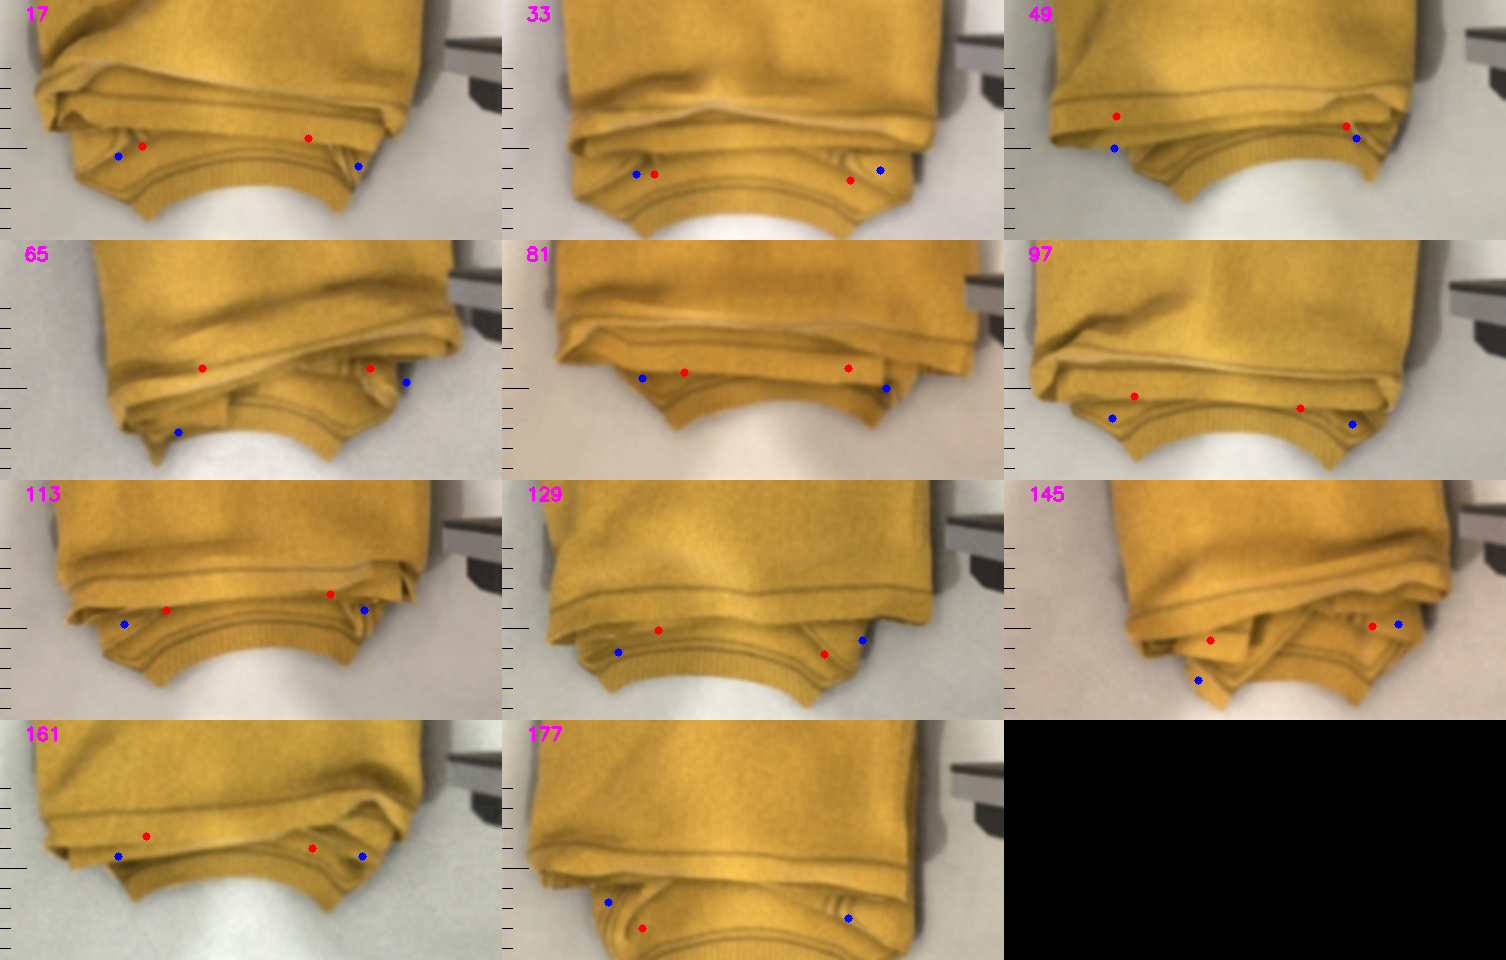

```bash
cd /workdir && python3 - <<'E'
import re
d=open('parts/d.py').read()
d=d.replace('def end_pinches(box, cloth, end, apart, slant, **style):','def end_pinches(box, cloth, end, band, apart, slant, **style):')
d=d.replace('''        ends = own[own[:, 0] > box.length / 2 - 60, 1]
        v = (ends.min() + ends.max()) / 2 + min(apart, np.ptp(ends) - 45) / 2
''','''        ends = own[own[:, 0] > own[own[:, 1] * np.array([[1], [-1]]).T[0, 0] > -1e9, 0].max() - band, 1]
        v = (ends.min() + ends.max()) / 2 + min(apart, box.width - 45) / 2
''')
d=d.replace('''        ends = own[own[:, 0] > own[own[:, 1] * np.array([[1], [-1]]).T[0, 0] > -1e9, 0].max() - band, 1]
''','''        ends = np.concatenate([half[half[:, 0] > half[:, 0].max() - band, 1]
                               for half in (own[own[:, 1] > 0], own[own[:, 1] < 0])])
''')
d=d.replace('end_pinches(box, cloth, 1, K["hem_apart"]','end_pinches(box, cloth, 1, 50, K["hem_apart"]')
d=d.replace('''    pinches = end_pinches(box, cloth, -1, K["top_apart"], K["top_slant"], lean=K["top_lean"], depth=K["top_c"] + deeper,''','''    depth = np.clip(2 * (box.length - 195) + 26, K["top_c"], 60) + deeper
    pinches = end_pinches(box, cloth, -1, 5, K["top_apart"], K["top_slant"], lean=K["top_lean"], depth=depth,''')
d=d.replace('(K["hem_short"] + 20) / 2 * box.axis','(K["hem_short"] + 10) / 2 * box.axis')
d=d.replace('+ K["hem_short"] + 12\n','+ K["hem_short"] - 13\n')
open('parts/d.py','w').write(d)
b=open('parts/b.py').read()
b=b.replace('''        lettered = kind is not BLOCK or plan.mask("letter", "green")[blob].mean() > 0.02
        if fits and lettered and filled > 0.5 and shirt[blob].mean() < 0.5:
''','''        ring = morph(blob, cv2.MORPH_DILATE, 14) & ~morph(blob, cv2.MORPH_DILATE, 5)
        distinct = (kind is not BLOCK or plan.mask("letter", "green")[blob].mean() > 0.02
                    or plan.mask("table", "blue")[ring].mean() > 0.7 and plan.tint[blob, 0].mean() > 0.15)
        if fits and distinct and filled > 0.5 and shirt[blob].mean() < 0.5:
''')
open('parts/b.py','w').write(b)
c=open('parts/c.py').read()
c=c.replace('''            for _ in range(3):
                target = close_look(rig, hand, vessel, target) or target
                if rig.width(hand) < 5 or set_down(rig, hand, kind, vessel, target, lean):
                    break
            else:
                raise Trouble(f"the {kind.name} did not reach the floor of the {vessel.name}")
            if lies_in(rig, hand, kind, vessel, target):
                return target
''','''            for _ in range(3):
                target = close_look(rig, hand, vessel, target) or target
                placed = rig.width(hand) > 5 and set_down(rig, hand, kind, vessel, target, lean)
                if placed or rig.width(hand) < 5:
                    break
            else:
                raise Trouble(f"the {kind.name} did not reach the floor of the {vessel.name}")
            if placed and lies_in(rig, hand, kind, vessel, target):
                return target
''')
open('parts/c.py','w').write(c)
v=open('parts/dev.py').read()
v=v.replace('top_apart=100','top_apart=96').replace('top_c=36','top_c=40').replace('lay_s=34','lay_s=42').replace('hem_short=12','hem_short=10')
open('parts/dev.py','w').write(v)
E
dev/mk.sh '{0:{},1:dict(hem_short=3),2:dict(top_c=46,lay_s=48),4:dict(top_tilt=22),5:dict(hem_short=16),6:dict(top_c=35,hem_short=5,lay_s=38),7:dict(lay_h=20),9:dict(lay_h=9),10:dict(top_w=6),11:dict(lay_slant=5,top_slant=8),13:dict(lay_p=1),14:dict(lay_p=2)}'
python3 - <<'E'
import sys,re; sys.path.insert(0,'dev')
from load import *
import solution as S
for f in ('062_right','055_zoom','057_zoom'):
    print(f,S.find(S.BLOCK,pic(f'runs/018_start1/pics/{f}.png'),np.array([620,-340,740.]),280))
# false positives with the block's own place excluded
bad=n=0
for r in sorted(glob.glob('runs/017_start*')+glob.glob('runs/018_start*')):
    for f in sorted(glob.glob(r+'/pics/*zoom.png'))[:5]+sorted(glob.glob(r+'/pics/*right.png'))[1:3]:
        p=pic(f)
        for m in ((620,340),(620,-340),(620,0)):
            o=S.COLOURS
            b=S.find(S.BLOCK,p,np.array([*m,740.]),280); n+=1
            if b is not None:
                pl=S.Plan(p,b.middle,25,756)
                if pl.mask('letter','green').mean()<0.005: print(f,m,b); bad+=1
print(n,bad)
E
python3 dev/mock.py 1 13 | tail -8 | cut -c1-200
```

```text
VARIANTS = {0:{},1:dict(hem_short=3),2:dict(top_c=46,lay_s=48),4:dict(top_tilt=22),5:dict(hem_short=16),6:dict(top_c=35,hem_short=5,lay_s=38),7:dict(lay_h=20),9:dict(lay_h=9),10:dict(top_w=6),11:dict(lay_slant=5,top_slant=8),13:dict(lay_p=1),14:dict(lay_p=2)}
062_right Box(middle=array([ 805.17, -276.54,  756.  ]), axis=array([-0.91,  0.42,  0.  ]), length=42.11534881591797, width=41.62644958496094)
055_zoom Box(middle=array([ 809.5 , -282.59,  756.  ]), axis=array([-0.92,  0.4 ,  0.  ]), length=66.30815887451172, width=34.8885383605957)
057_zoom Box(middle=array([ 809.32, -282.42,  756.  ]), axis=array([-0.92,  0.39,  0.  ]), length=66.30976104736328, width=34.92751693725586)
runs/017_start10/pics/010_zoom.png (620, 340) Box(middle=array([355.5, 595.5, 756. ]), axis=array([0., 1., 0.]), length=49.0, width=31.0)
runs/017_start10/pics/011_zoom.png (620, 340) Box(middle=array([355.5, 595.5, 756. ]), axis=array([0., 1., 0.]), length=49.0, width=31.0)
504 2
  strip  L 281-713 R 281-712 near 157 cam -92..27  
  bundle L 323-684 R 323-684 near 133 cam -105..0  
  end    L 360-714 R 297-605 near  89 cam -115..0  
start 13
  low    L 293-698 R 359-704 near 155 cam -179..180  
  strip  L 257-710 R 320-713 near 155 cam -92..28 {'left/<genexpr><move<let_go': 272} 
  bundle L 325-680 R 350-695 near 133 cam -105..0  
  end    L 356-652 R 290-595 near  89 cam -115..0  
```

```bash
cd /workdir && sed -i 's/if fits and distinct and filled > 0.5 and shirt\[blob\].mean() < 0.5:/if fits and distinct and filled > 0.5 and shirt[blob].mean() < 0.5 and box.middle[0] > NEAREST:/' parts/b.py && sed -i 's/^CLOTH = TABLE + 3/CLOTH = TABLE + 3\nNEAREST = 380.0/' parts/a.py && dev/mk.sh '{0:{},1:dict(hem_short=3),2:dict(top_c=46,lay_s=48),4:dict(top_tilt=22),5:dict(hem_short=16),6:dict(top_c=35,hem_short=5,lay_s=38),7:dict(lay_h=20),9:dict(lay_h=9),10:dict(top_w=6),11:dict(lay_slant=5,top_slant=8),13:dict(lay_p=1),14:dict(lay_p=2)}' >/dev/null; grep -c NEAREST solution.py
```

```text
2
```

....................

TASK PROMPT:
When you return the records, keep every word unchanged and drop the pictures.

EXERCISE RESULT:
```bash
cd /workdir && python3 - <<'E'
import re
d=open('parts/d.py').read()
d=d.replace('def end_pinches(box, cloth, end, apart, slant, **style):','def end_pinches(box, cloth, end, band, apart, slant, **style):')
d=d.replace('''        ends = own[own[:, 0] > box.length / 2 - 60, 1]
        v = (ends.min() + ends.max()) / 2 + min(apart, np.ptp(ends) - 45) / 2
''','''        ends = own[own[:, 0] > own[own[:, 1] * np.array([[1], [-1]]).T[0, 0] > -1e9, 0].max() - band, 1]
        v = (ends.min() + ends.max()) / 2 + min(apart, box.width - 45) / 2
''')
d=d.replace('''        ends = own[own[:, 0] > own[own[:, 1] * np.array([[1], [-1]]).T[0, 0] > -1e9, 0].max() - band, 1]
''','''        ends = np.concatenate([half[half[:, 0] > half[:, 0].max() - band, 1]
                               for half in (own[own[:, 1] > 0], own[own[:, 1] < 0])])
''')
d=d.replace('end_pinches(box, cloth, 1, K["hem_apart"]','end_pinches(box, cloth, 1, 50, K["hem_apart"]')
d=d.replace('''    pinches = end_pinches(box, cloth, -1, K["top_apart"], K["top_slant"], lean=K["top_lean"], depth=K["top_c"] + deeper,''','''    depth = np.clip(2 * (box.length - 195) + 26, K["top_c"], 60) + deeper
    pinches = end_pinches(box, cloth, -1, 5, K["top_apart"], K["top_slant"], lean=K["top_lean"], depth=depth,''')
d=d.replace('(K["hem_short"] + 20) / 2 * box.axis','(K["hem_short"] + 10) / 2 * box.axis')
d=d.replace('+ K["hem_short"] + 12\n','+ K["hem_short"] - 13\n')
open('parts/d.py','w').write(d)
b=open('parts/b.py').read()
b=b.replace('''        lettered = kind is not BLOCK or plan.mask("letter", "green")[blob].mean() > 0.02
        if fits and lettered and filled > 0.5 and shirt[blob].mean() < 0.5:
''','''        ring = morph(blob, cv2.MORPH_DILATE, 14) & ~morph(blob, cv2.MORPH_DILATE, 5)
        distinct = (kind is not BLOCK or plan.mask("letter", "green")[blob].mean() > 0.02
                    or plan.mask("table", "blue")[ring].mean() > 0.7 and plan.tint[blob, 0].mean() > 0.15)
        if fits and distinct and filled > 0.5 and shirt[blob].mean() < 0.5:
''')
open('parts/b.py','w').write(b)
c=open('parts/c.py').read()
c=c.replace('''            for _ in range(3):
                target = close_look(rig, hand, vessel, target) or target
                if rig.width(hand) < 5 or set_down(rig, hand, kind, vessel, target, lean):
                    break
            else:
                raise Trouble(f"the {kind.name} did not reach the floor of the {vessel.name}")
            if lies_in(rig, hand, kind, vessel, target):
                return target
''','''            for _ in range(3):
                target = close_look(rig, hand, vessel, target) or target
                placed = rig.width(hand) > 5 and set_down(rig, hand, kind, vessel, target, lean)
                if placed or rig.width(hand) < 5:
                    break
            else:
                raise Trouble(f"the {kind.name} did not reach the floor of the {vessel.name}")
            if placed and lies_in(rig, hand, kind, vessel, target):
                return target
''')
open('parts/c.py','w').write(c)
v=open('parts/dev.py').read()
v=v.replace('top_apart=100','top_apart=96').replace('top_c=36','top_c=40').replace('lay_s=34','lay_s=42').replace('hem_short=12','hem_short=10')
open('parts/dev.py','w').write(v)
E
dev/mk.sh '{0:{},1:dict(hem_short=3),2:dict(top_c=46,lay_s=48),4:dict(top_tilt=22),5:dict(hem_short=16),6:dict(top_c=35,hem_short=5,lay_s=38),7:dict(lay_h=20),9:dict(lay_h=9),10:dict(top_w=6),11:dict(lay_slant=5,top_slant=8),13:dict(lay_p=1),14:dict(lay_p=2)}'
python3 - <<'E'
import sys,re; sys.path.insert(0,'dev')
from load import *
import solution as S
for f in ('062_right','055_zoom','057_zoom'):
    print(f,S.find(S.BLOCK,pic(f'runs/018_start1/pics/{f}.png'),np.array([620,-340,740.]),280))
# false positives with the block's own place excluded
bad=n=0
for r in sorted(glob.glob('runs/017_start*')+glob.glob('runs/018_start*')):
    for f in sorted(glob.glob(r+'/pics/*zoom.png'))[:5]+sorted(glob.glob(r+'/pics/*right.png'))[1:3]:
        p=pic(f)
        for m in ((620,340),(620,-340),(620,0)):
            o=S.COLOURS
            b=S.find(S.BLOCK,p,np.array([*m,740.]),280); n+=1
            if b is not None:
                pl=S.Plan(p,b.middle,25,756)
                if pl.mask('letter','green').mean()<0.005: print(f,m,b); bad+=1
print(n,bad)
E
python3 dev/mock.py 1 13 | tail -8 | cut -c1-200
```

```text
VARIANTS = {0:{},1:dict(hem_short=3),2:dict(top_c=46,lay_s=48),4:dict(top_tilt=22),5:dict(hem_short=16),6:dict(top_c=35,hem_short=5,lay_s=38),7:dict(lay_h=20),9:dict(lay_h=9),10:dict(top_w=6),11:dict(lay_slant=5,top_slant=8),13:dict(lay_p=1),14:dict(lay_p=2)}
062_right Box(middle=array([ 805.17, -276.54,  756.  ]), axis=array([-0.91,  0.42,  0.  ]), length=42.11534881591797, width=41.62644958496094)
055_zoom Box(middle=array([ 809.5 , -282.59,  756.  ]), axis=array([-0.92,  0.4 ,  0.  ]), length=66.30815887451172, width=34.8885383605957)
057_zoom Box(middle=array([ 809.32, -282.42,  756.  ]), axis=array([-0.92,  0.39,  0.  ]), length=66.30976104736328, width=34.92751693725586)
runs/017_start10/pics/010_zoom.png (620, 340) Box(middle=array([355.5, 595.5, 756. ]), axis=array([0., 1., 0.]), length=49.0, width=31.0)
runs/017_start10/pics/011_zoom.png (620, 340) Box(middle=array([355.5, 595.5, 756. ]), axis=array([0., 1., 0.]), length=49.0, width=31.0)
504 2
  strip  L 281-713 R 281-712 near 157 cam -92..27  
  bundle L 323-684 R 323-684 near 133 cam -105..0  
  end    L 360-714 R 297-605 near  89 cam -115..0  
start 13
  low    L 293-698 R 359-704 near 155 cam -179..180  
  strip  L 257-710 R 320-713 near 155 cam -92..28 {'left/<genexpr><move<let_go': 272} 
  bundle L 325-680 R 350-695 near 133 cam -105..0  
  end    L 356-652 R 290-595 near  89 cam -115..0  
```

```bash
cd /workdir && sed -i 's/if fits and distinct and filled > 0.5 and shirt\[blob\].mean() < 0.5:/if fits and distinct and filled > 0.5 and shirt[blob].mean() < 0.5 and box.middle[0] > NEAREST:/' parts/b.py && sed -i 's/^CLOTH = TABLE + 3/CLOTH = TABLE + 3\nNEAREST = 380.0/' parts/a.py && dev/mk.sh '{0:{},1:dict(hem_short=3),2:dict(top_c=46,lay_s=48),4:dict(top_tilt=22),5:dict(hem_short=16),6:dict(top_c=35,hem_short=5,lay_s=38),7:dict(lay_h=20),9:dict(lay_h=9),10:dict(top_w=6),11:dict(lay_slant=5,top_slant=8),13:dict(lay_p=1),14:dict(lay_p=2)}' >/dev/null; grep -c NEAREST solution.py
```

```text
2
```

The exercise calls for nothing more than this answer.